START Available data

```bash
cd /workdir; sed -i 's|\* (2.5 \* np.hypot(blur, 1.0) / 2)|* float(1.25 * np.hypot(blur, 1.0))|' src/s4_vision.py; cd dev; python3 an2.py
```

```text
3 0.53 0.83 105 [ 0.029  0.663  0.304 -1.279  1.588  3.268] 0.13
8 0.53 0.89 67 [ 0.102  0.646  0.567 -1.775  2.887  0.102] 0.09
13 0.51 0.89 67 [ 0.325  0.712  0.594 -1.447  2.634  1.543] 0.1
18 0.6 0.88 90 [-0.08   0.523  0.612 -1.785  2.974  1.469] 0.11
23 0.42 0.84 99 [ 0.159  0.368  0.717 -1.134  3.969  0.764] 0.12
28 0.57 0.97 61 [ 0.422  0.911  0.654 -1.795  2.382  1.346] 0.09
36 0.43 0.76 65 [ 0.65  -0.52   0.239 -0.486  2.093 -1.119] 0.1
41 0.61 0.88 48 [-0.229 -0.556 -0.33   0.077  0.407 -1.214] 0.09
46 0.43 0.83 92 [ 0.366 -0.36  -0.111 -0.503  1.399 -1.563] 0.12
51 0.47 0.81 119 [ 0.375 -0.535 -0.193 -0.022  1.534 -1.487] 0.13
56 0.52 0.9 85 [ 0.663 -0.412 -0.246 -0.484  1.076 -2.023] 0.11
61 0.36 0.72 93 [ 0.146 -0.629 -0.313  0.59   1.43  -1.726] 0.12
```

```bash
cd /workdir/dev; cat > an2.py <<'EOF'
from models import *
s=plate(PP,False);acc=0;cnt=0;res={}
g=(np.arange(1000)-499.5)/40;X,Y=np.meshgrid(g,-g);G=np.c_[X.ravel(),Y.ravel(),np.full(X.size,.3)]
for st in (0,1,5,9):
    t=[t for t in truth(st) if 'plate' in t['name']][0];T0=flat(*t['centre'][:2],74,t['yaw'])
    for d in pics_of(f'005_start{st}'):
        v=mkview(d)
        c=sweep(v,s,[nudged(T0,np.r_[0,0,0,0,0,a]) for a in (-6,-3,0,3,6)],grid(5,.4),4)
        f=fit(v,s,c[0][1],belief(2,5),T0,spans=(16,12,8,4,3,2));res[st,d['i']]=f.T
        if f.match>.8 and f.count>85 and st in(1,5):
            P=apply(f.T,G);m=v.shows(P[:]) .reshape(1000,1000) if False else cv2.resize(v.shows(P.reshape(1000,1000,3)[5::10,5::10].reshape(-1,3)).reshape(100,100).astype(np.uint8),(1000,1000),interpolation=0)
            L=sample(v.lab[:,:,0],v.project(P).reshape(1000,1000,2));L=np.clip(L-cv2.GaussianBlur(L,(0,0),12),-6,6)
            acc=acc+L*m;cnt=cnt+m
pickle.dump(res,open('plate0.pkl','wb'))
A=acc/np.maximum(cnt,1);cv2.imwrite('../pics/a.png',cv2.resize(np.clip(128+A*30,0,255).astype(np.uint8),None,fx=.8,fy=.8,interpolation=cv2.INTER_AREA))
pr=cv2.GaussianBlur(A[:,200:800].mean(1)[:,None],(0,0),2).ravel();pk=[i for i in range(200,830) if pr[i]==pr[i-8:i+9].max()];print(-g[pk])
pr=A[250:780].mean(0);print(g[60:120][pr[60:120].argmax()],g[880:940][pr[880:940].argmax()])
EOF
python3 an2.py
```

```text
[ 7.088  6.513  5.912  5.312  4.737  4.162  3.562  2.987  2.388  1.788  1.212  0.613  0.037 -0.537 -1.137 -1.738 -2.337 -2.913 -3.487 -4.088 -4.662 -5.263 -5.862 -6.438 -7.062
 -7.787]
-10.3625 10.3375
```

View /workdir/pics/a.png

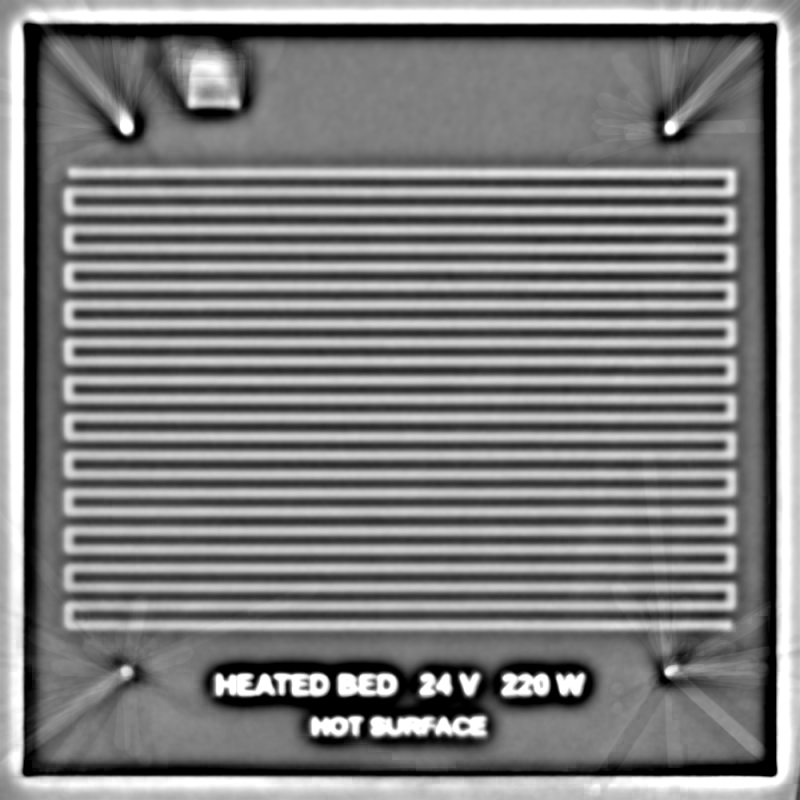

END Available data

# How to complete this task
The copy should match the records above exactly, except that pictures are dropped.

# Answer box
```bash
cd /workdir; sed -i 's|\* (2.5 \* np.hypot(blur, 1.0) / 2)|* float(1.25 * np.hypot(blur, 1.0))|' src/s4_vision.py; cd dev; python3 an2.py
```

```text
3 0.53 0.83 105 [ 0.029  0.663  0.304 -1.279  1.588  3.268] 0.13
8 0.53 0.89 67 [ 0.102  0.646  0.567 -1.775  2.887  0.102] 0.09
13 0.51 0.89 67 [ 0.325  0.712  0.594 -1.447  2.634  1.543] 0.1
18 0.6 0.88 90 [-0.08   0.523  0.612 -1.785  2.974  1.469] 0.11
23 0.42 0.84 99 [ 0.159  0.368  0.717 -1.134  3.969  0.764] 0.12
28 0.57 0.97 61 [ 0.422  0.911  0.654 -1.795  2.382  1.346] 0.09
36 0.43 0.76 65 [ 0.65  -0.52   0.239 -0.486  2.093 -1.119] 0.1
41 0.61 0.88 48 [-0.229 -0.556 -0.33   0.077  0.407 -1.214] 0.09
46 0.43 0.83 92 [ 0.366 -0.36  -0.111 -0.503  1.399 -1.563] 0.12
51 0.47 0.81 119 [ 0.375 -0.535 -0.193 -0.022  1.534 -1.487] 0.13
56 0.52 0.9 85 [ 0.663 -0.412 -0.246 -0.484  1.076 -2.023] 0.11
61 0.36 0.72 93 [ 0.146 -0.629 -0.313  0.59   1.43  -1.726] 0.12
```

```bash
cd /workdir/dev; cat > an2.py <<'EOF'
from models import *
s=plate(PP,False);acc=0;cnt=0;res={}
g=(np.arange(1000)-499.5)/40;X,Y=np.meshgrid(g,-g);G=np.c_[X.ravel(),Y.ravel(),np.full(X.size,.3)]
for st in (0,1,5,9):
    t=[t for t in truth(st) if 'plate' in t['name']][0];T0=flat(*t['centre'][:2],74,t['yaw'])
    for d in pics_of(f'005_start{st}'):
        v=mkview(d)
        c=sweep(v,s,[nudged(T0,np.r_[0,0,0,0,0,a]) for a in (-6,-3,0,3,6)],grid(5,.4),4)
        f=fit(v,s,c[0][1],belief(2,5),T0,spans=(16,12,8,4,3,2));res[st,d['i']]=f.T
        if f.match>.8 and f.count>85 and st in(1,5):
            P=apply(f.T,G);m=v.shows(P[:]) .reshape(1000,1000) if False else cv2.resize(v.shows(P.reshape(1000,1000,3)[5::10,5::10].reshape(-1,3)).reshape(100,100).astype(np.uint8),(1000,1000),interpolation=0)
            L=sample(v.lab[:,:,0],v.project(P).reshape(1000,1000,2));L=np.clip(L-cv2.GaussianBlur(L,(0,0),12),-6,6)
            acc=acc+L*m;cnt=cnt+m
pickle.dump(res,open('plate0.pkl','wb'))
A=acc/np.maximum(cnt,1);cv2.imwrite('../pics/a.png',cv2.resize(np.clip(128+A*30,0,255).astype(np.uint8),None,fx=.8,fy=.8,interpolation=cv2.INTER_AREA))
pr=cv2.GaussianBlur(A[:,200:800].mean(1)[:,None],(0,0),2).ravel();pk=[i for i in range(200,830) if pr[i]==pr[i-8:i+9].max()];print(-g[pk])
pr=A[250:780].mean(0);print(g[60:120][pr[60:120].argmax()],g[880:940][pr[880:940].argmax()])
EOF
python3 an2.py
```

```text
[ 7.088  6.513  5.912  5.312  4.737  4.162  3.562  2.987  2.388  1.788  1.212  0.613  0.037 -0.537 -1.137 -1.738 -2.337 -2.913 -3.487 -4.088 -4.662 -5.263 -5.862 -6.438 -7.062
 -7.787]
-10.3625 10.3375
```

View /workdir/pics/a.png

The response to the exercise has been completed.